For Claims 3 and 17, “in accordance with the determination that the enablement information indicates that skipping of the at least one grant is enabled for the first device and a determination that the data is unavailable” should probably be corrected to --- in accordance with [[the]] a determination that the enablement information indicates that skipping of the at least one grant is enabled for the first device and [[a]] the determination that the data is unavailable---.
For Claims 6-8, “the first period threshold” lacks antecedent basis in the claim.
Claim Rejections - 35 USC § 103
The text of those sections of Title 35, U.S. Code not included in this action can be found in a prior Office action.
Claim(s) 1-3, 9-11, 15-17, and 20, as understood in light of any rejections under 35 USC 112, is/are rejected under 35 U.S.C. 103 as being unpatentable over Lin et al. (US 2017/0289995) in view of Mo (US 2023/0156814).
For Claims 1 and 16, Lin teaches a method and a first device comprising:
at least one processor; and at least one memory including computer program code (see paragraph 53: hardware); wherein the at least one memory and the computer program code are configured to, with the at least one processor, cause the first device to:
determine whether data is available for transmission on a grant, the grant being allocated for a data transmission procedure established between the first device and a second device (see paragraphs 69, 331, 344-345);
in accordance with a determination that the data is unavailable, determine whether the transmission on the grant is to be skipped (see paragraphs 344-345); and
in accordance with a determination that the transmission on the grant is not to be skipped, perform the transmission on the grant to the second device, the transmission conveying a predetermined type of information without conveying the unavailable data (see paragraphs 344-345).
Lin as applied above is not explicit as to, but Mo teaches the grant being allocated for small data transmission (see paragraphs 20, 27).
Thus it would have been obvious to one of ordinary skill in the art at the time the application was filed to implement the SDT grant skipping process of Mo as known and shown in Li. One of ordinary skill would have been able to do so with the reasonably predictable result of allowing a device to retain transmission resources even when the resources are not immediately in use.
For Claim 10, Lin teaches a second device comprising:
at least one processor; and at least one memory including computer program code (see paragraph 53: hardware); wherein the at least one memory and the computer program code are configured to, with the at least one processor, cause the second device to:
establish a data transmission procedure with a first device (see paragraph 351);
receive, from the first device on a grant allocated for the data transmission procedure, a transmission conveying a predetermined type of information without conveying data (see paragraphs 69, 344-345); and
cause the data transmission procedure to be maintained based on the reception of the transmission on the grant (see paragraph 69: skipping is allowed, grant is maintained even if skipped).

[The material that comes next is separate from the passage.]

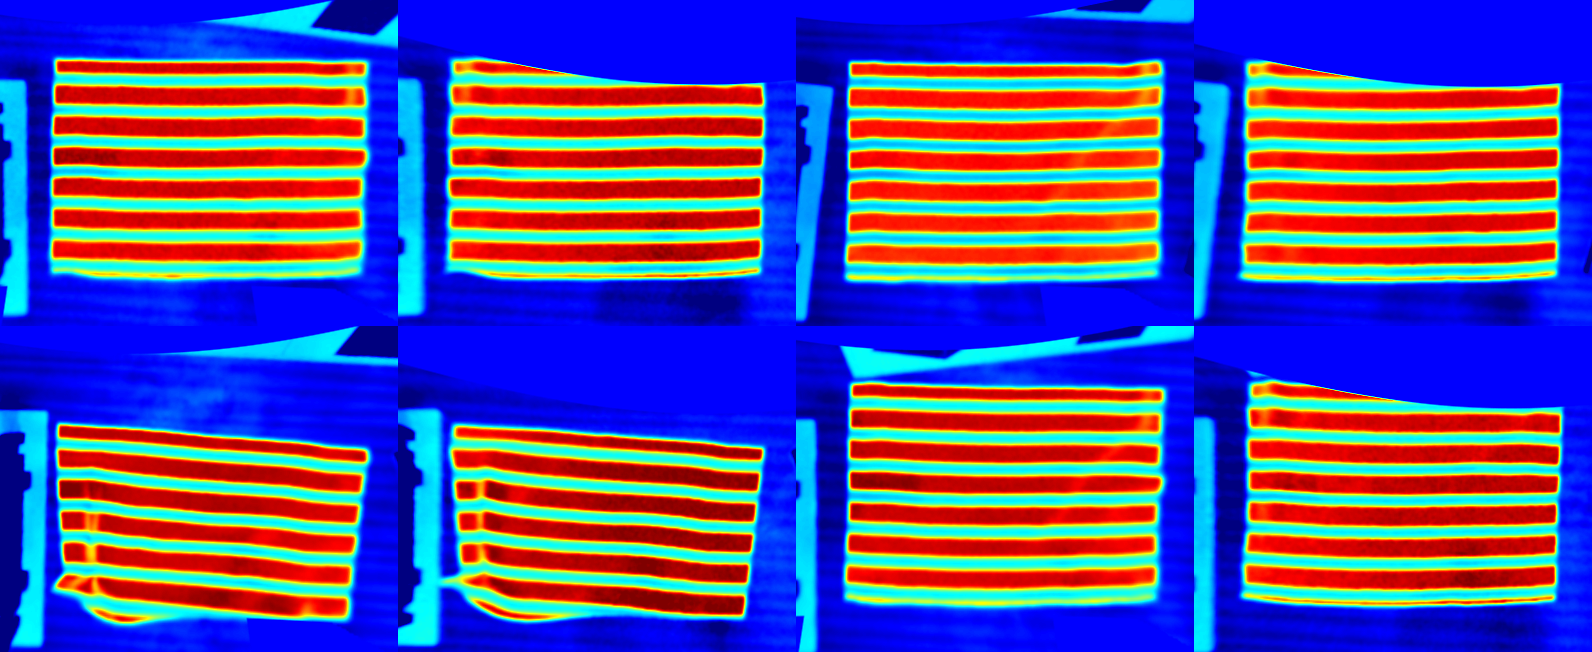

Lin as applied above is not explicit as to, but Mo teaches establish and maintain a small data transmission procedure with a first device (see paragraphs 20, 26-27, 41). Mo also teaches maintaining the small data transmission procedure based on the reception of the transmission on the grant (see paragraphs 172, 181)
Thus it would have been obvious to one of ordinary skill in the art at the time the application was filed to implement the SDT grant skipping process of Mo as known and shown in Li. One of ordinary skill would have been able to do so with the reasonably predictable result of allowing a device to retain transmission resources even when the resources are not immediately in use.
For Claim 2, Lin further teaches the first device, wherein the at least one memory and the computer program code are configured to, with the at least one processor, further cause the first device to: in accordance with a determination that the transmission on the grant is to be skipped, cause the transmission on the grant to be skipped (see paragraphs 344-345).
For Claims 3, 15, and 17, Lin as modified by Mo above further teaches the first device, wherein the at least one memory and the computer program code are configured to, with the at least one processor, cause the first device to determine whether the transmission on the grant is to be skipped by:
receiving, from the second device, enablement information indicating whether skipping of at least one grant is enabled for the first device during the small data transmission procedure (see paragraph 69); and
in accordance with the determination that the enablement information indicates that skipping of the at least one grant is enabled for the first device and a determination that the data is unavailable, determining whether that the transmission on the grant is to be skipped (see paragraphs 344-345).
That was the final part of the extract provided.